Le Moulin a Taiwan
Oriente estremo Surrealismo e dadaismo sotto il domino giapponese
Oriente estremo Surrealismo e dadaismo sotto il domino giapponese
Nel 17 aprile 1895 la Cina cede ufficialmente l’isola di Taiwan al Giappone con il Trattato di Shimonoseki e comincia così il periodo coloniale nipponico che durerà fino al 1945. Dopo più di trent’anni di assimilazione culturale forzata, verso il 1930 scaturì il primo movimento artistico di stampo moderno mai avvenuto a Taiwan, Le Moulin. Questo gruppo voleva scalciare giù dal piedistallo la supposta superiorità della cultura e delle arti giapponesi imposte sulla popolazione dell’isola, attraverso un rinnovamento che guardava soprattutto ad Occidente ed alla Francia dei Surrealisti in particolare.
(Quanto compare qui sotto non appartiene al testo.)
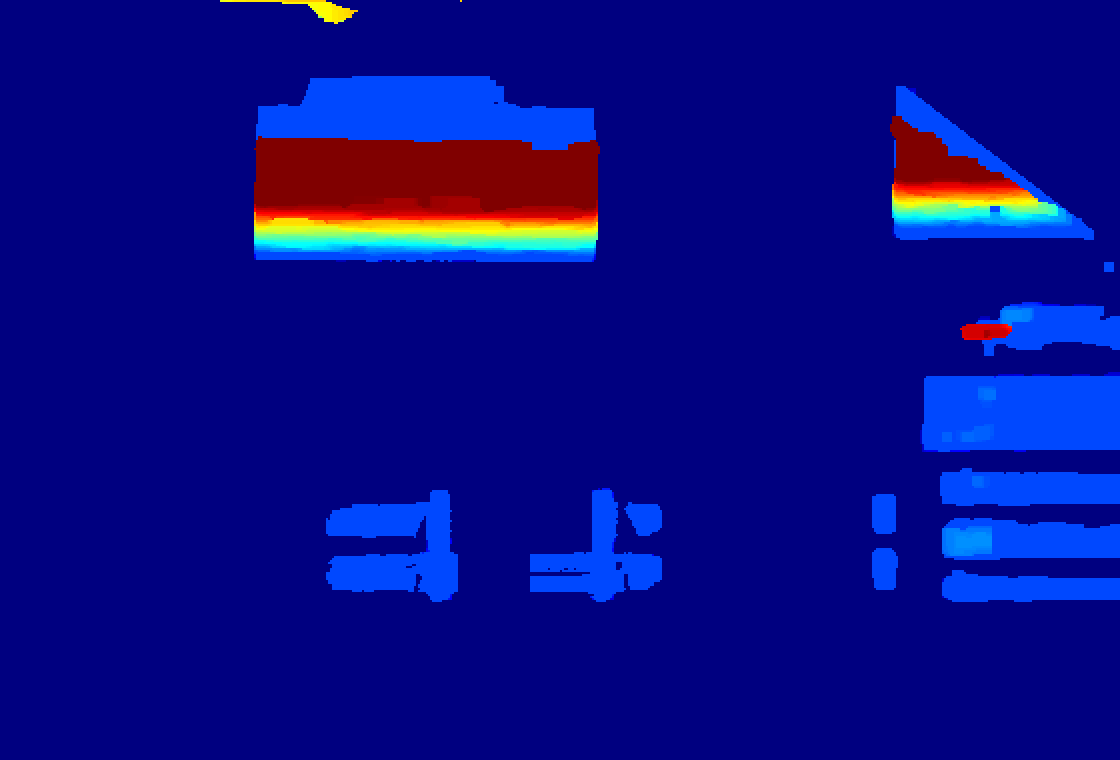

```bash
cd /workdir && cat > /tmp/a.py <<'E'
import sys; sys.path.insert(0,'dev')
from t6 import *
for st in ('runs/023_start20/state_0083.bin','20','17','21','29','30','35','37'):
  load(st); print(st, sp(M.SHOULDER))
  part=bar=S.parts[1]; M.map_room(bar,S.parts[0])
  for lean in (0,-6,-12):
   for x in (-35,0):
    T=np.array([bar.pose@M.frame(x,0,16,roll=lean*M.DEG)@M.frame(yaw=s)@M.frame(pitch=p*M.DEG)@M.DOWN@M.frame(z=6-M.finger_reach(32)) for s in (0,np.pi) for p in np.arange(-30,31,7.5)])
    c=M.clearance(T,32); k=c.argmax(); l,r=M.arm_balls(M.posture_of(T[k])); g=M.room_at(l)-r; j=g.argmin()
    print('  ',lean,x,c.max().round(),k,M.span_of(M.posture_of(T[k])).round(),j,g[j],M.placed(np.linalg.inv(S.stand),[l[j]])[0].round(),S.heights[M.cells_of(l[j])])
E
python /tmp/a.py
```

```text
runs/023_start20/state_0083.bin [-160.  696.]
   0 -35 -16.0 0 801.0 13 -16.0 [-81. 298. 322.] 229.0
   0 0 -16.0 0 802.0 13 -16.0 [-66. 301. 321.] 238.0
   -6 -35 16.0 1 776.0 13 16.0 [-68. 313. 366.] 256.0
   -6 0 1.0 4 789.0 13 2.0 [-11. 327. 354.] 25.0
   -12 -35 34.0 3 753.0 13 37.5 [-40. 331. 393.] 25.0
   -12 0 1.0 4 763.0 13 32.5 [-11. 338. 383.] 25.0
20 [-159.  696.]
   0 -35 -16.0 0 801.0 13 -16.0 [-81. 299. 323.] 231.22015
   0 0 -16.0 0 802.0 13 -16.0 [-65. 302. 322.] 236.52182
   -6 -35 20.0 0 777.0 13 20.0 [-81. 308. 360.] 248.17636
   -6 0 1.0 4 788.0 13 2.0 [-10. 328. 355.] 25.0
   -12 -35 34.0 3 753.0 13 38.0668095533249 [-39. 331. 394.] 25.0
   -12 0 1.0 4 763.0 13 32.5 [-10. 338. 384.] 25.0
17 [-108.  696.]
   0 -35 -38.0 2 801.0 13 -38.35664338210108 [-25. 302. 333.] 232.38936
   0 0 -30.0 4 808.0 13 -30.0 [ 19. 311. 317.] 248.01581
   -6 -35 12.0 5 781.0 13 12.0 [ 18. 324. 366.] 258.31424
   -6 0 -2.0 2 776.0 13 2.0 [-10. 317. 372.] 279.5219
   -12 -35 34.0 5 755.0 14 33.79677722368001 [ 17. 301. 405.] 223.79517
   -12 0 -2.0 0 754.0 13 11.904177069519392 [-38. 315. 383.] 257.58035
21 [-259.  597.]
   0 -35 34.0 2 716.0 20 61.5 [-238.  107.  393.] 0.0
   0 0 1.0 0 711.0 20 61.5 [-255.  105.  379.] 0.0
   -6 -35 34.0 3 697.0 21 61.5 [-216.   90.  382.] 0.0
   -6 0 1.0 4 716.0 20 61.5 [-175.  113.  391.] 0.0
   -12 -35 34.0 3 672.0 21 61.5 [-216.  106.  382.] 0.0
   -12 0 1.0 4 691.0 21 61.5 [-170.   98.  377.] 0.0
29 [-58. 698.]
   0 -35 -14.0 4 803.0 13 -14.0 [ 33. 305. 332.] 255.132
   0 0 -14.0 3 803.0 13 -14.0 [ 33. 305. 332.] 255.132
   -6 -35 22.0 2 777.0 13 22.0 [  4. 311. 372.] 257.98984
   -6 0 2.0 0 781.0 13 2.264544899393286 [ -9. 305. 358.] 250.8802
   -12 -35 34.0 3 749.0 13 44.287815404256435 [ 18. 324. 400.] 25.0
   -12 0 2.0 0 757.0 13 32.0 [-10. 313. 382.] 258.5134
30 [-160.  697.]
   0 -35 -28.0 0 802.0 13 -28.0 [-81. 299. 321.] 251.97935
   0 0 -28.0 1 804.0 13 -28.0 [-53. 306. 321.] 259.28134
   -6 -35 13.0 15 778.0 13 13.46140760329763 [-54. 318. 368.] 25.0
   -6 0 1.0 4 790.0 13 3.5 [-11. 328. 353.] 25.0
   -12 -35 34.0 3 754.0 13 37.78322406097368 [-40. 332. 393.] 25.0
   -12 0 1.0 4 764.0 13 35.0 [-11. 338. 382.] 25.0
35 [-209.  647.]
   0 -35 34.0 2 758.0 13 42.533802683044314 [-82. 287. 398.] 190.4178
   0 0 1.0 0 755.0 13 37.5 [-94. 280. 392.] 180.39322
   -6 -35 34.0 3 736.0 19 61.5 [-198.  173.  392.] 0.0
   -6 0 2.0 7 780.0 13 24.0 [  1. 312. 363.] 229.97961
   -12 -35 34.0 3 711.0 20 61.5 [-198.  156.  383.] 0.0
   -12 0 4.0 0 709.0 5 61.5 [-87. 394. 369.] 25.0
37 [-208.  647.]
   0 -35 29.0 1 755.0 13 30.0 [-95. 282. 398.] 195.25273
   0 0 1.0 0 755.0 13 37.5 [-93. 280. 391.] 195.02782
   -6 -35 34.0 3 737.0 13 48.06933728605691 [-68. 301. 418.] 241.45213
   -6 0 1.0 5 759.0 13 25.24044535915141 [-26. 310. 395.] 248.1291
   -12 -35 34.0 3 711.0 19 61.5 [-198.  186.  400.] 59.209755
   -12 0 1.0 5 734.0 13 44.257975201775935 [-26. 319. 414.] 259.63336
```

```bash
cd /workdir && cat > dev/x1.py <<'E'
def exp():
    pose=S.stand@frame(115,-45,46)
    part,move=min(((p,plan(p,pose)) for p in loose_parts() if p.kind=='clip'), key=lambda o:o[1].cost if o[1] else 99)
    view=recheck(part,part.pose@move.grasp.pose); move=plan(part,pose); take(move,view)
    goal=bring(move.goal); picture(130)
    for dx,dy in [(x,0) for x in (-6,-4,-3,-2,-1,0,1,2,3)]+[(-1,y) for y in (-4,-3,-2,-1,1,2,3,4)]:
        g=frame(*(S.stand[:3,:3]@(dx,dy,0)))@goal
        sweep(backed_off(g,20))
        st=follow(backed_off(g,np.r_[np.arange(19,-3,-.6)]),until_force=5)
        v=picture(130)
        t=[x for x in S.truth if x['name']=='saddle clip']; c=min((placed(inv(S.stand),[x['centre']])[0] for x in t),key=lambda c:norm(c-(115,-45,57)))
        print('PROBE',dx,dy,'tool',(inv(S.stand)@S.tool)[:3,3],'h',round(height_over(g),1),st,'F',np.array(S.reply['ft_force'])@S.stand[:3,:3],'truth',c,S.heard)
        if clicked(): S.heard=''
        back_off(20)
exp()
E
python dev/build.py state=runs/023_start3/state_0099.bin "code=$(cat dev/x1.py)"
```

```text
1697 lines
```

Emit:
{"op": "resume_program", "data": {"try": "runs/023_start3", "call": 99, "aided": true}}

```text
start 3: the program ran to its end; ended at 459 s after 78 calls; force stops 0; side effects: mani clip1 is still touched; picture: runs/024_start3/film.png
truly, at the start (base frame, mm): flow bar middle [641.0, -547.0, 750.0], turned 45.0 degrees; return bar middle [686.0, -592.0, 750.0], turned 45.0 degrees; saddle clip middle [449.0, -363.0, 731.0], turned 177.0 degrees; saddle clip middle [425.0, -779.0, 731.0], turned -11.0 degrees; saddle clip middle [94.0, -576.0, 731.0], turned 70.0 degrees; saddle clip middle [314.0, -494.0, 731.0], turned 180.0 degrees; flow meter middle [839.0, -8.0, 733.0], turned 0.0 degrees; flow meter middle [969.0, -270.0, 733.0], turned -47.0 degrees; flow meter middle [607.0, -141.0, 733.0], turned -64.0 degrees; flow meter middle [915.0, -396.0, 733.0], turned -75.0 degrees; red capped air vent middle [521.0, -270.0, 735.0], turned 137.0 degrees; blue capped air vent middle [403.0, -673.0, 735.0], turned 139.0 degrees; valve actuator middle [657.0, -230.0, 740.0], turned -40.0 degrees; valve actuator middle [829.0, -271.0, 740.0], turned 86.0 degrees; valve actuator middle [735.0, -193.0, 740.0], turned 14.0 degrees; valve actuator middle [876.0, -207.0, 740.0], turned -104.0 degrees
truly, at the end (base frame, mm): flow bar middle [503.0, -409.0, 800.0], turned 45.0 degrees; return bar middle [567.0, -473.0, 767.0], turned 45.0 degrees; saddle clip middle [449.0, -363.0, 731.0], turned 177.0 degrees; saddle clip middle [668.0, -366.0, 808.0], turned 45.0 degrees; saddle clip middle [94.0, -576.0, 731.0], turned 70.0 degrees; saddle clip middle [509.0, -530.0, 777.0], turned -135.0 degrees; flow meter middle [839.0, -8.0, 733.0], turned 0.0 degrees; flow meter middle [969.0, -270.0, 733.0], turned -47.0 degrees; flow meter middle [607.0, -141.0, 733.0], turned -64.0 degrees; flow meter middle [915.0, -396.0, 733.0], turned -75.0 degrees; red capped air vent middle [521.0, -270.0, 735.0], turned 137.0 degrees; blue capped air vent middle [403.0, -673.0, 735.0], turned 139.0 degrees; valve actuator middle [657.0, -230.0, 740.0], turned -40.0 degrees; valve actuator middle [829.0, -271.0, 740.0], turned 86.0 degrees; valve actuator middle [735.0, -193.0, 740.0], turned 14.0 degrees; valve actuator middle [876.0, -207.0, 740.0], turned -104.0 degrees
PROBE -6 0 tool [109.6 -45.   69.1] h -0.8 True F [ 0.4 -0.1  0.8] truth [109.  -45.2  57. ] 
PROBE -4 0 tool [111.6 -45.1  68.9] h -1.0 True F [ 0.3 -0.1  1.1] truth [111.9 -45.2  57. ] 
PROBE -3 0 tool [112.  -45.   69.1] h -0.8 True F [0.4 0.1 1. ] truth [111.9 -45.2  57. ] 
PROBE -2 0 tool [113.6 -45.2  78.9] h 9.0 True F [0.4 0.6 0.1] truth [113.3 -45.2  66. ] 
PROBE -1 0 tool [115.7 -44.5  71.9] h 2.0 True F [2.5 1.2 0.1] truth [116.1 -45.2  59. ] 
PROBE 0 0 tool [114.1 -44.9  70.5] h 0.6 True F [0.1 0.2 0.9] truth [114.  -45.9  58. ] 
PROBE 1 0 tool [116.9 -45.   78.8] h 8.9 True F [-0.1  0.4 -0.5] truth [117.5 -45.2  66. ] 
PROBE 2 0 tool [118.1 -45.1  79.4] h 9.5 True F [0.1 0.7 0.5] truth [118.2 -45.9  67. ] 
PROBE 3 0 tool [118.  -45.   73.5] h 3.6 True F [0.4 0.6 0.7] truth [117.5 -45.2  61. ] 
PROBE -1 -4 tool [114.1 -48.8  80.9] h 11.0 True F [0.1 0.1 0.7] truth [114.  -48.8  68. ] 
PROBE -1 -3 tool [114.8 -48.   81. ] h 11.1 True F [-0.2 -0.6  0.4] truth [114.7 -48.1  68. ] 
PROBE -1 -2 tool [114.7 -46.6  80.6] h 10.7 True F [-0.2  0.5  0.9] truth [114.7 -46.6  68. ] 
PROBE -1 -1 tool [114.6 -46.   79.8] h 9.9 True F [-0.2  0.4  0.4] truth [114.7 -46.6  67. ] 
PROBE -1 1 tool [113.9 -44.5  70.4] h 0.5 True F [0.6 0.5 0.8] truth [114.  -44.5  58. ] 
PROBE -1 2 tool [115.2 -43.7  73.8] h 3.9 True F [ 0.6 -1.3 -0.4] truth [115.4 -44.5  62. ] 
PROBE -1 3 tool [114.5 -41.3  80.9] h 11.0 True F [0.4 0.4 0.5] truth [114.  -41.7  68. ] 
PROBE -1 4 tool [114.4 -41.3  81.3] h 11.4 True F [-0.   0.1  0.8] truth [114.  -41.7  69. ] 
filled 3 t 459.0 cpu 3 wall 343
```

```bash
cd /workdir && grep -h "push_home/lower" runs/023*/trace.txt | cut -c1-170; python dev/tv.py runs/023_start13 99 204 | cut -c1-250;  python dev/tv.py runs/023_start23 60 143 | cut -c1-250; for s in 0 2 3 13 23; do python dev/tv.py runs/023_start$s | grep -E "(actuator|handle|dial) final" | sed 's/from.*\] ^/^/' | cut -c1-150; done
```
Anche se a portare ad introdurre queste correnti moderne provenienti dall’Europa furono paradossalmente proprio i giapponesi.
Le Moulin è anche il titolo di un film diretto, scritto e fotografato dal giovane regista taiwanese Huang Ya-Li, opera presentata in novembre al Copenhagen International Documentary Film Festival, un lavoro che mischiando documentario e cinema sperimentale ci presenta la storia, le vicende e gli impulsi artistici e politici che animarono questo movimento. Si tratta di uno dei lavori di più difficile fruizione ma allo stesso tempo più stimolanti fra quelli usciti dall’Asia etremo orientale in questo 2015, il film è esso stesso una sorta di collage cubistico di materiali. Foto dei membri di questo movimento ma anche degli artisti europei a cui si ipiravano, footage d’archivio del periodo, immagini di dipinti dei surrealisti e dei dadaisti, trasmissioni radio, e le parole di Dali, Ernst, De Chirico, Tzara, Breton, a volte recitate, a volte inserite come scrittura fra un’immagine ed un’altra o in sovrapposizione. Il tutto accompagnato da una narrazione che è lettura da diari, scambi epistolari, commenti e soprattutto moltissime poesie dei membri stessi de Le Moulin.
Interessante notare come pur nella loro volontà di distaccarsi e svincolarsi dalla mano paterna dell’impero coloniale giapponese, i testi erano redatti quasi sempre in giapponese ed il film stesso quindi è tutto narrato in lingua nipponica. Oltre alle immagini di repertorio il film è formato anche da brevi sequenze che rimettono in scena il periodo, un tavolino ed una sedia in uno studio o gli interni di una casa, dove non vediamo quasi mai le persone in volto, ma sempre le loro mani. Mani che scrivono per la maggior parte del tempo o che sfogliano libri di traduzioni di poeti francesi o di letteratura europea in generale. Una scelta formale, questa di non far vedere ma di lasciar intuire, che sussume perfettamente il tono e lo stile del film, ellittico, anti-narrativo, non-lineare dove il senso emerge dall’accumulazione e dalla sovraposizione dei materiali visivi e sonori presentati. Un’apnea da cui si esce alla fine delle quasi tre ore di durata del film che non è solo un’esperienza estetica ipnotica, ma che apre le porte su un contesto politico e letterario poco conosciuto in Occidente.